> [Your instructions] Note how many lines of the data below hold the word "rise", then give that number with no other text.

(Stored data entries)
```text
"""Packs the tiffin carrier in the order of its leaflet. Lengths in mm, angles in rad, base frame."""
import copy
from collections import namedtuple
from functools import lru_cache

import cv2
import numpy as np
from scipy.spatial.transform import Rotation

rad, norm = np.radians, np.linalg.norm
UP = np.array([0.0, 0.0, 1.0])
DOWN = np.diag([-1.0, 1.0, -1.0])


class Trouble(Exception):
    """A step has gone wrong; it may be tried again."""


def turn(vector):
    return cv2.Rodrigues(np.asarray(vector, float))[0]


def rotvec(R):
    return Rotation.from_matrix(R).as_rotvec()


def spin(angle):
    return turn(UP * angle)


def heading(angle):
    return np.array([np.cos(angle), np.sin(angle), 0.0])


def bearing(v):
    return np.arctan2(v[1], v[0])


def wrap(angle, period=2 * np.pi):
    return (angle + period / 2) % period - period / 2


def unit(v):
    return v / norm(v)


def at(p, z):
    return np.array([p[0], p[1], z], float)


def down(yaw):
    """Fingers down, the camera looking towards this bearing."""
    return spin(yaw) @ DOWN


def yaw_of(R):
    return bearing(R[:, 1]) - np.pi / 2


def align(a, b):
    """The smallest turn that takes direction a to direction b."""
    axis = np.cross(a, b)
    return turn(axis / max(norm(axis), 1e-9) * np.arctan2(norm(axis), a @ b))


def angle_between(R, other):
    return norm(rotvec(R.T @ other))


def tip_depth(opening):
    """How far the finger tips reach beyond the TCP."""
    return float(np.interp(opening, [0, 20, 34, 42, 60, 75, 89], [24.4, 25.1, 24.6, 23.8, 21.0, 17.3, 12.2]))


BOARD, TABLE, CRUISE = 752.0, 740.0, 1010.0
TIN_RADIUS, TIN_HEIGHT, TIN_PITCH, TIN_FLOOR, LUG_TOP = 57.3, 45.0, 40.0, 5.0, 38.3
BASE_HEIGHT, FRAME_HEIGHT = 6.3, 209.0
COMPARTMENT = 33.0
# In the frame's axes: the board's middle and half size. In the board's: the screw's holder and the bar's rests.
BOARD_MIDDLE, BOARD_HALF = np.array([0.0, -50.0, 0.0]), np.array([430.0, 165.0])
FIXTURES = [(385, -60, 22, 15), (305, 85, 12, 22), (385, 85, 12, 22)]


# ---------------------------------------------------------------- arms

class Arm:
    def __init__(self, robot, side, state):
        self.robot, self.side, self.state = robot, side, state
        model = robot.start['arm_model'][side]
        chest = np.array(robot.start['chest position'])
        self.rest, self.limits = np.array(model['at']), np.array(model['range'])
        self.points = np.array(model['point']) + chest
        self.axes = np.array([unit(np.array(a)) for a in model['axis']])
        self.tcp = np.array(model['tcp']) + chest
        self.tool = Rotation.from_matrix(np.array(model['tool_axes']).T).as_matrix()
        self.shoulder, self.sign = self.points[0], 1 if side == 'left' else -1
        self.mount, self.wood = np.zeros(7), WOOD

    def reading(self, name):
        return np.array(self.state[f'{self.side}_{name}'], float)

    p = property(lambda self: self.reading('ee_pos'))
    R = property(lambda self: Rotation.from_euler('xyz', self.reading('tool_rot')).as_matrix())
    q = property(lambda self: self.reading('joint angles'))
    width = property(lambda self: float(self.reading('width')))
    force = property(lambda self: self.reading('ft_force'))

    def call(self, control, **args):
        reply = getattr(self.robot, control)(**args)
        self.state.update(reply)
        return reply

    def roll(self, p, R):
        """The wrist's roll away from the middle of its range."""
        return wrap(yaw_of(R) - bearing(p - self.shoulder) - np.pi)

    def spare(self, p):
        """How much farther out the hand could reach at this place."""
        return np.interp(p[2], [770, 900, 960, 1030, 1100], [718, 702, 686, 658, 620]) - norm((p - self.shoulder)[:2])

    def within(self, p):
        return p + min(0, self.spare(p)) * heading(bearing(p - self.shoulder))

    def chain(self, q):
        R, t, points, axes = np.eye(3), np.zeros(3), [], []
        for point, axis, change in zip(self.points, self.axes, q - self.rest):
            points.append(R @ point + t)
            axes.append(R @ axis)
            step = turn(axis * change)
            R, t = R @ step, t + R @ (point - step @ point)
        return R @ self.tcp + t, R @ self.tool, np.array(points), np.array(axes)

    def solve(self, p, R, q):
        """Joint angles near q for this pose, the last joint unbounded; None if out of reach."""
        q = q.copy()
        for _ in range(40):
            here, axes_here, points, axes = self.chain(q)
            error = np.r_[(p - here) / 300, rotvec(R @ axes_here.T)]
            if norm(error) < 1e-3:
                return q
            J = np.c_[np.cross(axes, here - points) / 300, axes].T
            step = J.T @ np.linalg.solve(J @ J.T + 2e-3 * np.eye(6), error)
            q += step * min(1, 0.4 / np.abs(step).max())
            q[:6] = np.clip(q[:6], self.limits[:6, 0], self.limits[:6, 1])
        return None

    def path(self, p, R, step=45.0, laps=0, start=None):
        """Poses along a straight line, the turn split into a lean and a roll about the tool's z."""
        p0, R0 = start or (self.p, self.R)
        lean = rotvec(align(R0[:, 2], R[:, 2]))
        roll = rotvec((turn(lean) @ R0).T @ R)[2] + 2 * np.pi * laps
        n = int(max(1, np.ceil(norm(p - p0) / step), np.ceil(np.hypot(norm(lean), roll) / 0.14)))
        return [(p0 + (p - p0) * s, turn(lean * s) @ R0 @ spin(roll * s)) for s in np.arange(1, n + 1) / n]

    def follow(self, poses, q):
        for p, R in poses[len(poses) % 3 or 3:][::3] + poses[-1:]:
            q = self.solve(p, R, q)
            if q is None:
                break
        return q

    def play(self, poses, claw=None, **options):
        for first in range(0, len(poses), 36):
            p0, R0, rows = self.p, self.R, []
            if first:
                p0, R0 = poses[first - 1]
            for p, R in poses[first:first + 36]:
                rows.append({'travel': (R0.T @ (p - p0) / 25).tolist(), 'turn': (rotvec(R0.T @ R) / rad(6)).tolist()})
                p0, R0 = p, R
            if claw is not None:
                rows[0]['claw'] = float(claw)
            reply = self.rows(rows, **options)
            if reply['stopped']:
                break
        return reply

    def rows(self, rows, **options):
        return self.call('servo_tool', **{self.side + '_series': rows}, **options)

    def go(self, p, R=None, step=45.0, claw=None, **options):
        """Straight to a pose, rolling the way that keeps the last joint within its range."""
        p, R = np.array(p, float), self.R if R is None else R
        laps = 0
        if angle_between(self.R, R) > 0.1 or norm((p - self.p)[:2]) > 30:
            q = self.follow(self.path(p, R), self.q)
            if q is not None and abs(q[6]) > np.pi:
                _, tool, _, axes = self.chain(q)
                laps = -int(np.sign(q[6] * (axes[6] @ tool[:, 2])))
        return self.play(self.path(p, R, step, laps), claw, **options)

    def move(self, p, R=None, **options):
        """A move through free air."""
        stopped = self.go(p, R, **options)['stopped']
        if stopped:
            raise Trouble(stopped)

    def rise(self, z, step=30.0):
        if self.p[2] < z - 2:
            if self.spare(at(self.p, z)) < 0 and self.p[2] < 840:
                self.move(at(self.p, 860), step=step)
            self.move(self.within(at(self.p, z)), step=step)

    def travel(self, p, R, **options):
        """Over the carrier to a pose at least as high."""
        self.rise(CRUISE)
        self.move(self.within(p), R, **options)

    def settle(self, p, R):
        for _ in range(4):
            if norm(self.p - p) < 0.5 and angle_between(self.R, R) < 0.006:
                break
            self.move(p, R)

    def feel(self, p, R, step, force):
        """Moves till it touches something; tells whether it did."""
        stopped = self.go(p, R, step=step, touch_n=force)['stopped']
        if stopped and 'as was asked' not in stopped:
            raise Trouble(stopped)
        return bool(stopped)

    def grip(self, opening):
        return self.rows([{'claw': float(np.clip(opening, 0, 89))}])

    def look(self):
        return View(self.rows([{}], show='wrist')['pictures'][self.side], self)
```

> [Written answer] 2